Aggression in school-age children may be because they witnessed violence between their mothers and partners when they were three-year-old or younger, a new study has found.

Megan Holmes, assistant professor of social work at the Jack,Joseph and Morton Mandel School of Applied Social Sciences atCase Western Reserve in Cleveland, said that people may think children that young are passive and unaware, but they pay attention to what's happening around them.



Megan Holmes said researchers know the impact of recent exposure to violence, but little information has been available about the long-term effect from the early years of life.

Megan Holmes analyzed the behaviour of 107 children exposed to intimate partner violence (IPV) in their first three years but never again after age 3. The outcomes of those children were compared to 339 children who were never exposed.

Those studied were from the National Survey of Child and Adolescent Well-Being (NSCAW), which included children reported to Child Protective Services for abuse or neglect. The children's behaviour was followed four times over the course of 5 years.

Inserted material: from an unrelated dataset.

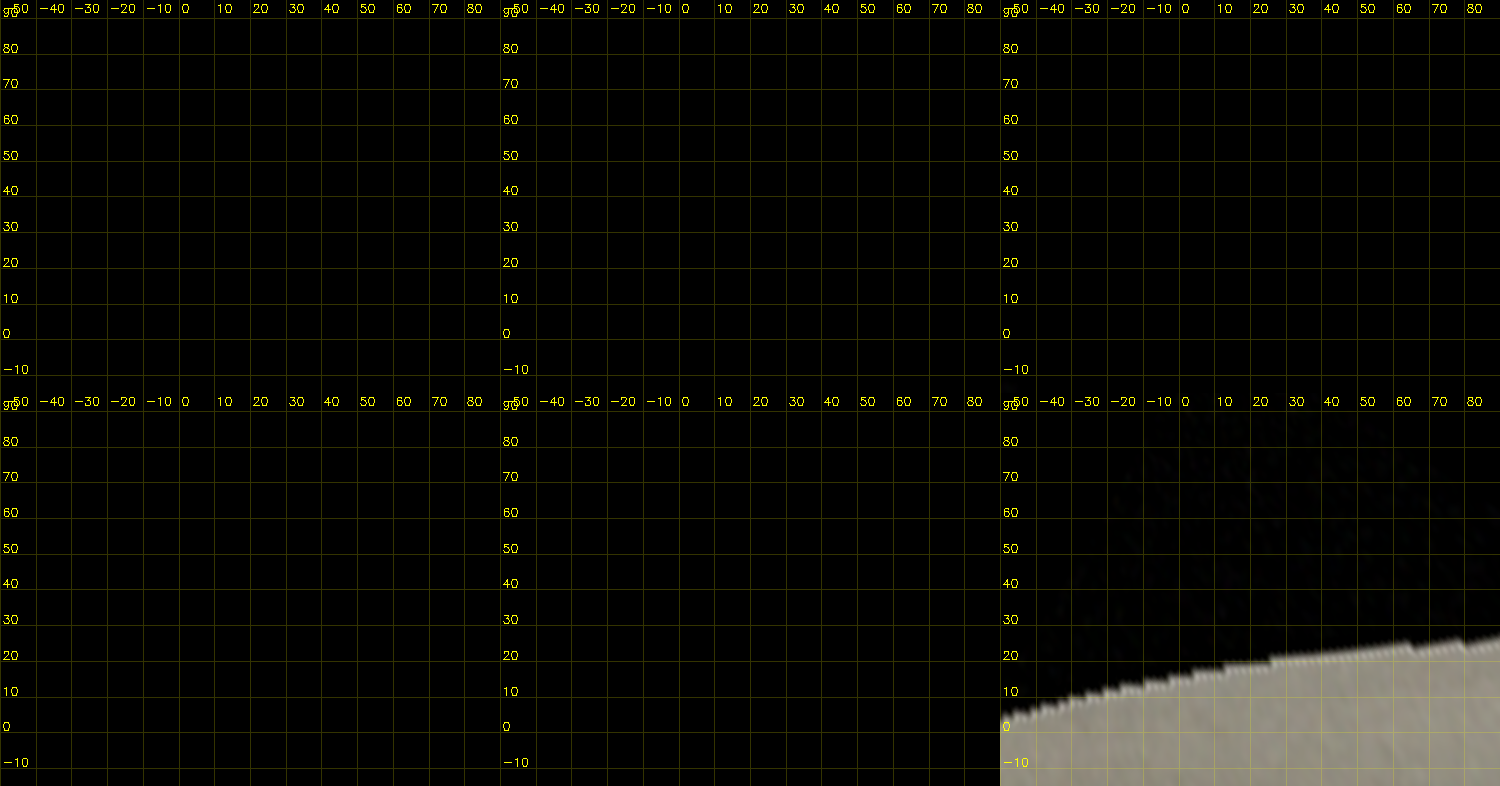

Megan Holmes's research examined the timing, duration and nature of their exposure to violence and how it affected aggressive behaviour.

Analyzing aggressive behaviours, Holmes saw no behavioural differences between those who did or did not witness violence between the ages of 3 and 5, but children exposed to violence increased their aggression when they reached school age. And the more frequently IPV was witnessed, the more aggressive the behaviours became.

Meanwhile, children never exposed to IPV gradually decreased in aggression.